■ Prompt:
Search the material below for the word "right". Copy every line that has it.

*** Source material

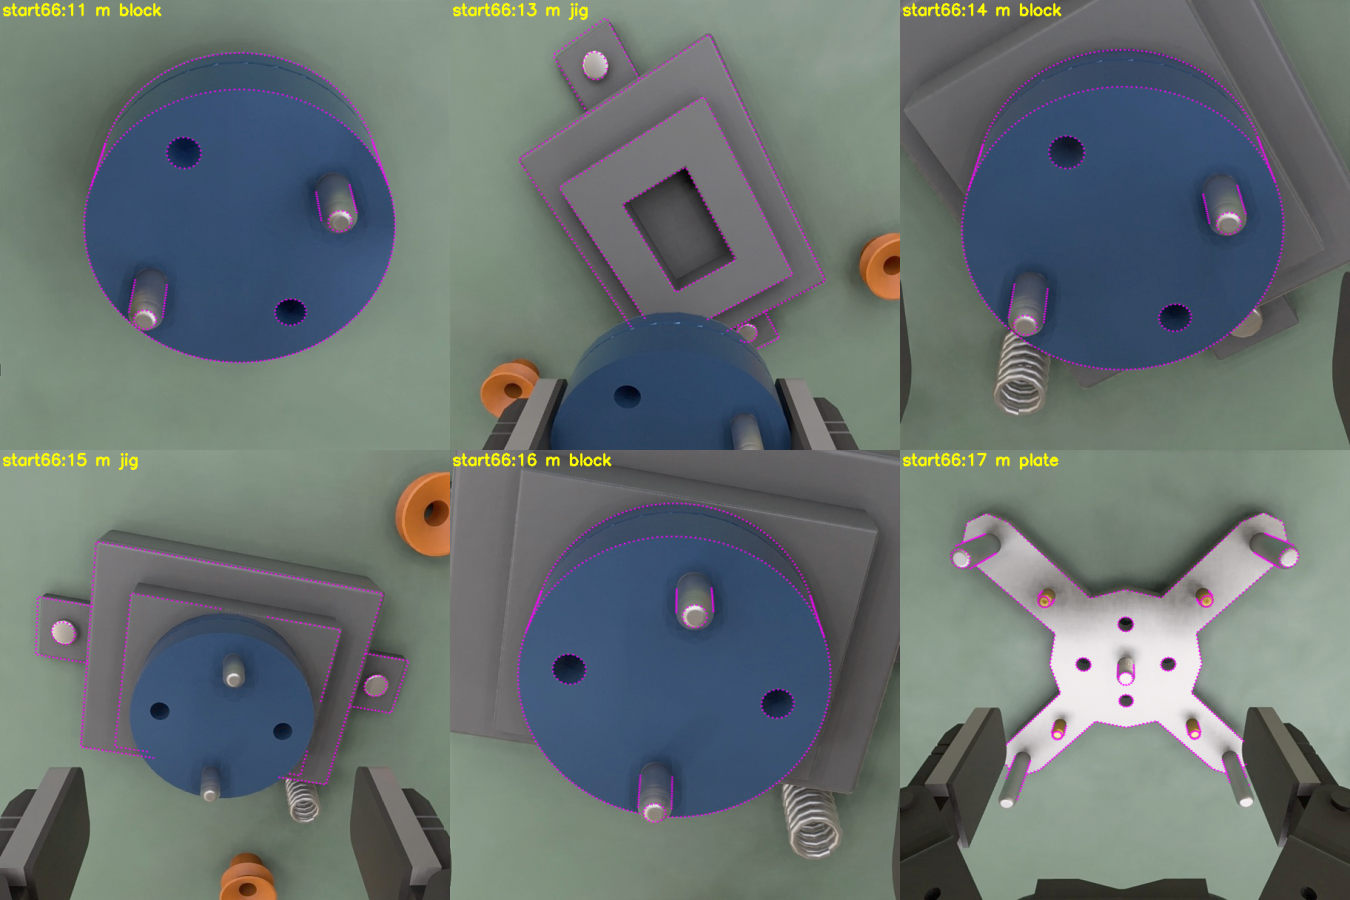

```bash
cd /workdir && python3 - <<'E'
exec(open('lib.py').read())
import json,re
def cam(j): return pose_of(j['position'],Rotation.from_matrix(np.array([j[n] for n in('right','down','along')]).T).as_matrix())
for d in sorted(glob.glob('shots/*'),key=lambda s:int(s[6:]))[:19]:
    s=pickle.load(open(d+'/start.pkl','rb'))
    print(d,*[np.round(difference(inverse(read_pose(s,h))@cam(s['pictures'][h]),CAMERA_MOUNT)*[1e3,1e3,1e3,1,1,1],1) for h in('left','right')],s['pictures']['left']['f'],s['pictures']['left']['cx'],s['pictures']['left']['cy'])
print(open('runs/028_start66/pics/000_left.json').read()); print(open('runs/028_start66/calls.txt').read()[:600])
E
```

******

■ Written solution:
def cam(j): return pose_of(j['position'],Rotation.from_matrix(np.array([j[n] for n in('right','down','along')]).T).as_matrix())
    print(d,*[np.round(difference(inverse(read_pose(s,h))@cam(s['pictures'][h]),CAMERA_MOUNT)*[1e3,1e3,1e3,1,1,1],1) for h in('left','right')],s['pictures']['left']['f'],s['pictures']['left']['cx'],s['pictures']['left']['cy'])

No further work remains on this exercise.